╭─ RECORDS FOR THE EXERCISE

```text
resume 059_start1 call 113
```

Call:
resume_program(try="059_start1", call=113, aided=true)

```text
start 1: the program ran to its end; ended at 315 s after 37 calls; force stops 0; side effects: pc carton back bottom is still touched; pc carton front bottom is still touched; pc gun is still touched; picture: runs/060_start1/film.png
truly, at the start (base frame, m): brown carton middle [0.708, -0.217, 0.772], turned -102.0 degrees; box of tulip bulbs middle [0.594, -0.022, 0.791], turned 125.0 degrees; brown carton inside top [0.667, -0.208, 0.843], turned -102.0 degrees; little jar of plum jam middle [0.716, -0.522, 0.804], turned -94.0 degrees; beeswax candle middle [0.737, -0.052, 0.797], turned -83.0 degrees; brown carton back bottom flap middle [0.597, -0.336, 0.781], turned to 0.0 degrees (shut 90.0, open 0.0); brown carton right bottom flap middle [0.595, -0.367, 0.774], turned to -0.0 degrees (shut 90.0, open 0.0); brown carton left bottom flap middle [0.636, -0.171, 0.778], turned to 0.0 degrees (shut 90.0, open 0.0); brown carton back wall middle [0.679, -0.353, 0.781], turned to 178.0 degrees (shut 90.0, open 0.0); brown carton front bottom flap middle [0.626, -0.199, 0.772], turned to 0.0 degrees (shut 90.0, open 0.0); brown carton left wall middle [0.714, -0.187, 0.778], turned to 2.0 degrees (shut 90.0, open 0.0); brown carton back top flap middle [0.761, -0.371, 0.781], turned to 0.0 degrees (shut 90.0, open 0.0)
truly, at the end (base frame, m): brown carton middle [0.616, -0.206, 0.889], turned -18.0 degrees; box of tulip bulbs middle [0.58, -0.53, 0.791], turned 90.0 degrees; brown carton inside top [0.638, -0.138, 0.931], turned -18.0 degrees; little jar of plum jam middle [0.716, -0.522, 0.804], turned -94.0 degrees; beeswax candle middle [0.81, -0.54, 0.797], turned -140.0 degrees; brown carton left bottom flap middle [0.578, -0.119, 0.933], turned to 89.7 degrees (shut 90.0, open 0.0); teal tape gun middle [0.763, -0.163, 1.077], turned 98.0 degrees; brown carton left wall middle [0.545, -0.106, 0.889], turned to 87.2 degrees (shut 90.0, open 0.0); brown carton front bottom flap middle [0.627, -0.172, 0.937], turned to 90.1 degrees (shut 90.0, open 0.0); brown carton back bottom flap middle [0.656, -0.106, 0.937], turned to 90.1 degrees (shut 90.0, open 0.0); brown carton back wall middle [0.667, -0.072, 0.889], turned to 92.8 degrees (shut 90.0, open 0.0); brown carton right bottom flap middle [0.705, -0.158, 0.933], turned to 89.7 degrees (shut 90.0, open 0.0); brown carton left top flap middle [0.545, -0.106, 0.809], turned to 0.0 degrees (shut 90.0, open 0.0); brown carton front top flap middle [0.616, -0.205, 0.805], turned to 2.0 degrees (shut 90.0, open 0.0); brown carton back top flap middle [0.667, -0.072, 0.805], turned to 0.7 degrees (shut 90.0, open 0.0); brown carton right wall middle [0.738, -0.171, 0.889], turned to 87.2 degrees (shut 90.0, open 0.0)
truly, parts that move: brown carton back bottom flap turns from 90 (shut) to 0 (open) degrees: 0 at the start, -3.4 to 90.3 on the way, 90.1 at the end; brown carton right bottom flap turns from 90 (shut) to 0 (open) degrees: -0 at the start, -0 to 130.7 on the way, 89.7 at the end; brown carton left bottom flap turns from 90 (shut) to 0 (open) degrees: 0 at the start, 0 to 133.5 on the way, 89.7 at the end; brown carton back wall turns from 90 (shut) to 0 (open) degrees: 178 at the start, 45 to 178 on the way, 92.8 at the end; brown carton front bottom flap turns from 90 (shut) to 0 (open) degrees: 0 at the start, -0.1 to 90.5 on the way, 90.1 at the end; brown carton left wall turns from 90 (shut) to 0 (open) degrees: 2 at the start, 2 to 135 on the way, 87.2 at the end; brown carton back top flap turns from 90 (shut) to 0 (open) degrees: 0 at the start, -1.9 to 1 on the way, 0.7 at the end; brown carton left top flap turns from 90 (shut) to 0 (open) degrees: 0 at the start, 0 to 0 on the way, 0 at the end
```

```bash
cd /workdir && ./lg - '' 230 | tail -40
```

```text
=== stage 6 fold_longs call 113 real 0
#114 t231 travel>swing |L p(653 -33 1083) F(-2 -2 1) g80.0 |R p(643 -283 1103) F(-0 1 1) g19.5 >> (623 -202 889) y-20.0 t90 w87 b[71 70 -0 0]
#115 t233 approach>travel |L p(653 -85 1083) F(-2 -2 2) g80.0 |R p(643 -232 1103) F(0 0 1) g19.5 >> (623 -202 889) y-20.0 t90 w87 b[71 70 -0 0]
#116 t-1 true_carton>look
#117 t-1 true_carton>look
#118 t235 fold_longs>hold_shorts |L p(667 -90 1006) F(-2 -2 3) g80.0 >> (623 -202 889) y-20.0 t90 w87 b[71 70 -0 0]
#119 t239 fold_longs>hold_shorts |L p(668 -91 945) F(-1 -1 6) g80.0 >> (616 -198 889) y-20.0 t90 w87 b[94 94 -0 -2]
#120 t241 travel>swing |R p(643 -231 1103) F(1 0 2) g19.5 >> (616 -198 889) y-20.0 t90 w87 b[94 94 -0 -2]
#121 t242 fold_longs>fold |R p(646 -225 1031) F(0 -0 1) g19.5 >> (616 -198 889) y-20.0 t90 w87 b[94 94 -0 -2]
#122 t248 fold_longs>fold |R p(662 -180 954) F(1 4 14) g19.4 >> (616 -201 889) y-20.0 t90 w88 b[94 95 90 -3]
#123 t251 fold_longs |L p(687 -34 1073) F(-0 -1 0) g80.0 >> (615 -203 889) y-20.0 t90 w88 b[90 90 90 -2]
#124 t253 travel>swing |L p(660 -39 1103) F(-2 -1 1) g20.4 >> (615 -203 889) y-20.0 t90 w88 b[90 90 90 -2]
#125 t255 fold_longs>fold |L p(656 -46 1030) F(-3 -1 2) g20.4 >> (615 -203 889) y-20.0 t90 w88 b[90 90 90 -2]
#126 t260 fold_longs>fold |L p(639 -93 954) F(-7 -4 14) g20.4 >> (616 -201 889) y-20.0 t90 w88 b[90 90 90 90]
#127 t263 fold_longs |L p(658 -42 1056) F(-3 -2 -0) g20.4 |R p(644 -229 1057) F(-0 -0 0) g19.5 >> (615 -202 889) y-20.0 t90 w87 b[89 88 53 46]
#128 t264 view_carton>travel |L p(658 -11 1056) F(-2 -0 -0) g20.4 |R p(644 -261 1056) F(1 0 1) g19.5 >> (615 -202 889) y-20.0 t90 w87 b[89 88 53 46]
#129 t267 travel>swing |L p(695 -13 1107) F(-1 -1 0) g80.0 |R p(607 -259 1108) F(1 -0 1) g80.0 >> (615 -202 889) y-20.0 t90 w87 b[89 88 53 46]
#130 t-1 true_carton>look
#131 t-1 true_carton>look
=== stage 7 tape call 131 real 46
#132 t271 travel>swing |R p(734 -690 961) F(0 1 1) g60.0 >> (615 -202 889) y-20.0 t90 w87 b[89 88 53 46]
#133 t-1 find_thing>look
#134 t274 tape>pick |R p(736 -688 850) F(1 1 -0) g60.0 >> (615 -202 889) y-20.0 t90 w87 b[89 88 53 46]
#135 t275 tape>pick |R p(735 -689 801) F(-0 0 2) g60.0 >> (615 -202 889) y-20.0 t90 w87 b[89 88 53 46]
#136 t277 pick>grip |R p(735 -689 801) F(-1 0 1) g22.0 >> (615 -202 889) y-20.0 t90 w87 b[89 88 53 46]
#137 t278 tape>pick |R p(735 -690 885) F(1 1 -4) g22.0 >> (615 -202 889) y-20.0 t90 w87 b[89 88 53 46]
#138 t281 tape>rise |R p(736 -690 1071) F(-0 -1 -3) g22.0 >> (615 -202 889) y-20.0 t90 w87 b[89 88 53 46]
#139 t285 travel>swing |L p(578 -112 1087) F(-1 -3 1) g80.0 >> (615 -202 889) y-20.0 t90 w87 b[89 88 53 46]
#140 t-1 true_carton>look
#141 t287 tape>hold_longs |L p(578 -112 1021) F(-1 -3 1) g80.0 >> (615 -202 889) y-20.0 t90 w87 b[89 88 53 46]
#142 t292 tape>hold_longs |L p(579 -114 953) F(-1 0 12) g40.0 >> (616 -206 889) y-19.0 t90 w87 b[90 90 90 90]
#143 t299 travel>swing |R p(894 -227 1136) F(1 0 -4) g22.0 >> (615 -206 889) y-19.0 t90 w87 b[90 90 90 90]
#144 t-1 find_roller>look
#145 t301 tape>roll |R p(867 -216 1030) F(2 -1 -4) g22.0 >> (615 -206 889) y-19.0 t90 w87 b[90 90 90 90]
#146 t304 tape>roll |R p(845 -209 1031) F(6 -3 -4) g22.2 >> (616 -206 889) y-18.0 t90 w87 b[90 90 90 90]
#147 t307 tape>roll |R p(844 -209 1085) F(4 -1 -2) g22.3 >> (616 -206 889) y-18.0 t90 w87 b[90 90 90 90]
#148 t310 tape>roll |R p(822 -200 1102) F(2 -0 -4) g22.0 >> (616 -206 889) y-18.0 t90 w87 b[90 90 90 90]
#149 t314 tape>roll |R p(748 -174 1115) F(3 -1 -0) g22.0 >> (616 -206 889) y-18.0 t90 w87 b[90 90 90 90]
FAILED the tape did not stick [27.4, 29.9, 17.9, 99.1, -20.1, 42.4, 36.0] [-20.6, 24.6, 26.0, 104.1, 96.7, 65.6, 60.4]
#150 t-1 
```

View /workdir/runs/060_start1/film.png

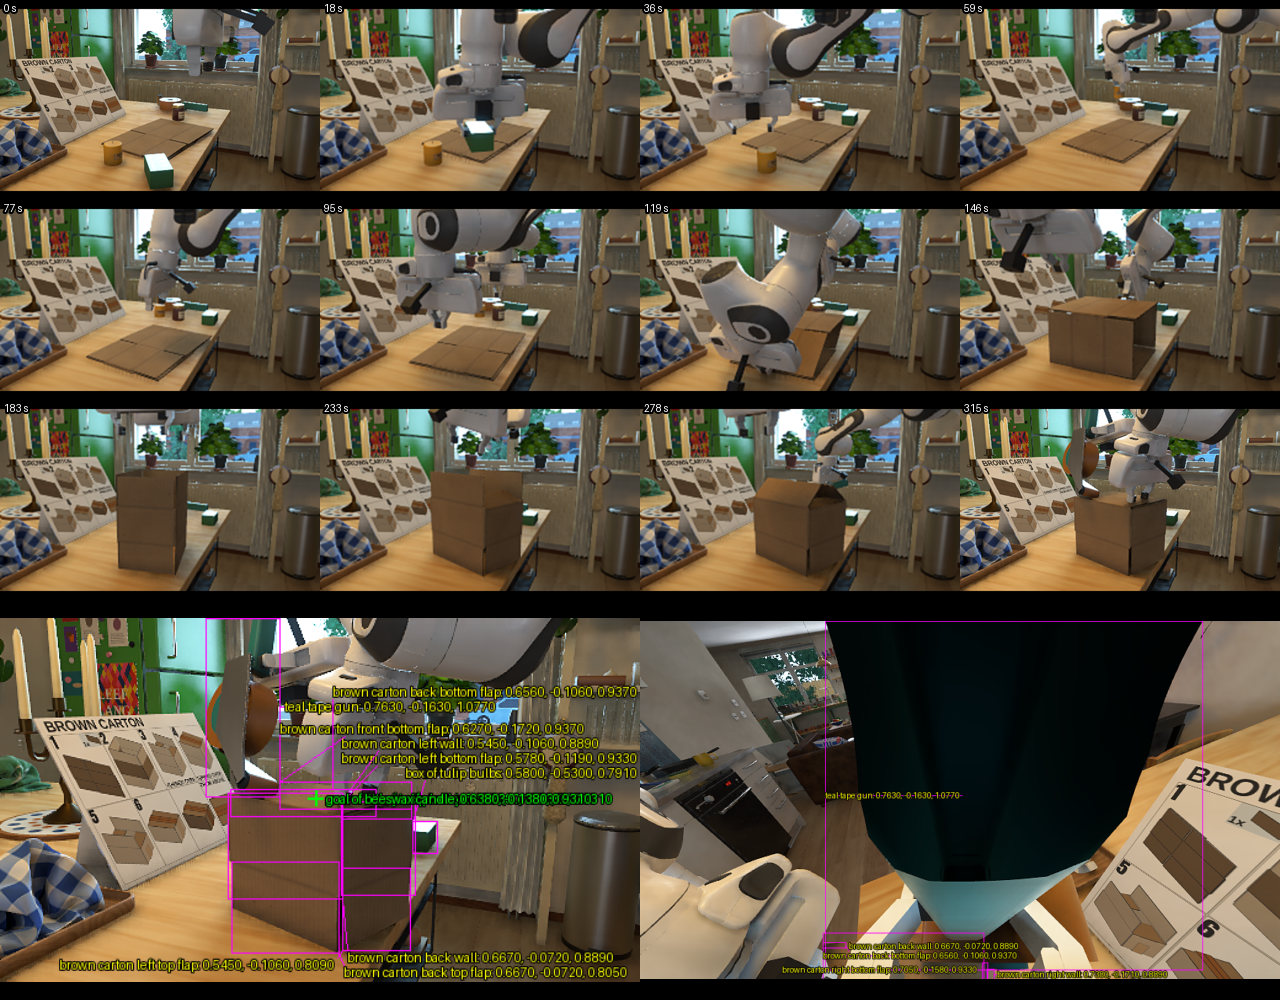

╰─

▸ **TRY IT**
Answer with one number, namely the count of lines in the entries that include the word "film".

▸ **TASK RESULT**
2